The Ruling gives two examples. In one,  the taxpayer (designated as B) hasn’t applied for forgiveness by the end of 2020 (which will be the case for many of you out there) but has satisfied all of the requirements under the Coronavirus Aid, Relief and Economic Security Act (CARES Act) and expects to apply for forgiveness in 2021. The rule states “at the end of 2020 B both knew the amount of eligible expenses that qualified for reimbursement in the form of covered loan forgiveness and has a reasonable expectation of reimbursement.” Because that reimbursement of the loan was “foreseeable,” B may not deduct her eligible expenses.

The Rev.
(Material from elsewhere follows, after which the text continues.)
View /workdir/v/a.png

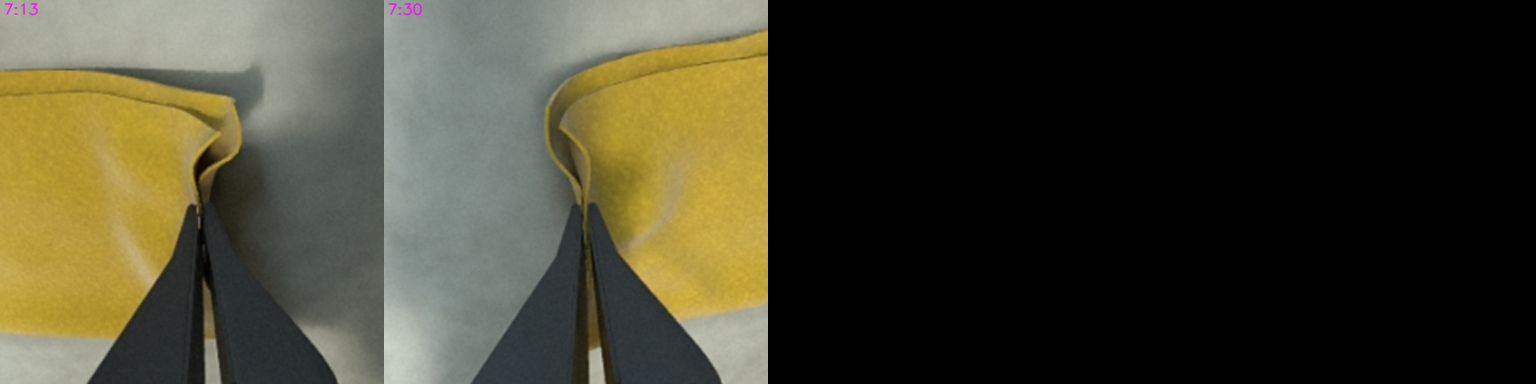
Proc. provides a safe harbor which allows taxpayers to claim a deduction in 2020 if:

  1. The eligible expenses are paid or incurred during the taxpayer’s 2020 taxable year
  2. The taxpayer received a PPP loan and at the end of the year the taxpayer expects the loan forgiven in a taxable year after 2020, and
  3. In that subsequent taxable year, the taxpayer’s request for forgiveness is denied or the taxpayer never requests forgiveness.

Under the above scenario, the taxpayer is allowed to deduct expenses originally thought to be non-deductible on a timely filed return or can amend the return in the taxable year.
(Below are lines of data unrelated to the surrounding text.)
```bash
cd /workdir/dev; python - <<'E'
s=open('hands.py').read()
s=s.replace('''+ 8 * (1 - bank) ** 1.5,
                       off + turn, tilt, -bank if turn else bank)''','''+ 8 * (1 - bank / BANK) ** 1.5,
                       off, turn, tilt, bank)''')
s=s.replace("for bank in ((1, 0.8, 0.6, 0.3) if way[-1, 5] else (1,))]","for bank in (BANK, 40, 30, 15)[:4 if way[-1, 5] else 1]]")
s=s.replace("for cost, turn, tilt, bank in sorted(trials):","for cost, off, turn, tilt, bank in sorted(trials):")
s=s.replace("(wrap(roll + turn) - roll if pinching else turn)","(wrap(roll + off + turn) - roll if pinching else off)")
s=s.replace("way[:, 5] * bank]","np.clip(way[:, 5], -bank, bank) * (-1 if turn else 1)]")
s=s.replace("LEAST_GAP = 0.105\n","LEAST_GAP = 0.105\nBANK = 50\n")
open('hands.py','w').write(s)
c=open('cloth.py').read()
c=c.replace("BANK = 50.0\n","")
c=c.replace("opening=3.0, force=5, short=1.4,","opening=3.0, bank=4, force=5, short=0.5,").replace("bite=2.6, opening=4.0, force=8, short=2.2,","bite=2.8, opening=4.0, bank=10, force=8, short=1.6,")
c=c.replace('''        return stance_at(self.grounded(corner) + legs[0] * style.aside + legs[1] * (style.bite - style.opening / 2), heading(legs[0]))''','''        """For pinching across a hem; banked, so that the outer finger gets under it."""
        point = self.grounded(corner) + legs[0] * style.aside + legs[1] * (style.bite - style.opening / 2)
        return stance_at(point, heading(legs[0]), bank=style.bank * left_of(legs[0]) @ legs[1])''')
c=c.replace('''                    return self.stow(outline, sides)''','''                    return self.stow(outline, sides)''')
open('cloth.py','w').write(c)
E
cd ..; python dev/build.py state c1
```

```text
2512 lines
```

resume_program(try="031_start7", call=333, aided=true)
The Rev. Proc. seems a little redundant given the fact that if the situation occurs and the taxpayer is denied forgiveness (whether in 2020 or beyond) or decides not to apply for forgiveness at all, she would likely deduct the expenses anyway before she files her return or amend the return if she realizes she should have deducted expenses that they didn’t originally deduct.
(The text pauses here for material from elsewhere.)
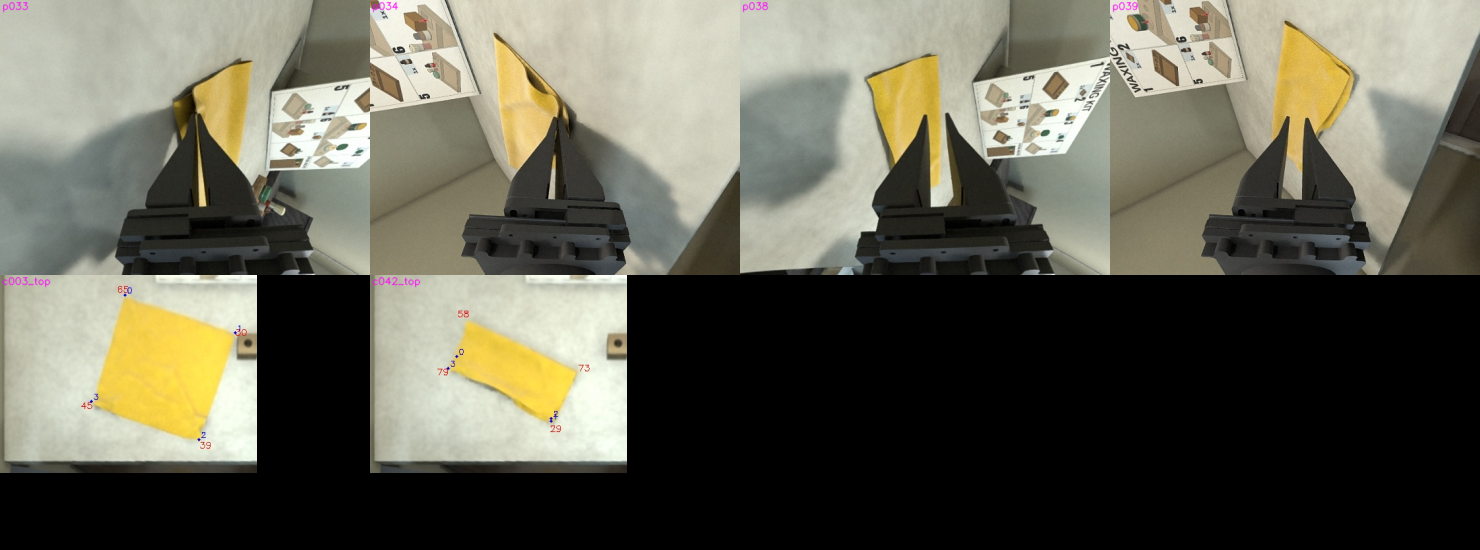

Still, section 4 of the Rev Proc explains the procedures and statement that needs to be submitted in order for the safe harbor to apply.

Problems to come

Like most PPP guidance, the new clarification creates more questions. What do business owners with no employee payroll do (e.g., Schedule C filers with no employees)? These business owners do not take deductions for owner compensation, which is the payroll expense that qualifies them for forgiveness. Are they in the clear? Or does this money get added to their income (which specifically contradicts the CARES Act that established the program).

If Sole Proprietor filers do get the entire amount forgiven, but business owners with employees don’t, is that fair? It creates a dynamic where similarly situated taxpayers are treated differently. I imagine that will be the basis for many a tax court case.

The new Rev. Rul. and Rev. Proc. reduce the incentive for taxpayers  to apply for forgiveness before the new Biden administration and the new Congress take power in January. I know this has become frustrating for almost everyone involved (borrowers, lenders, tax professionals, etc). The good news is we are all in this together, and we’ll figure it out. It just may take some patience and time before that happens.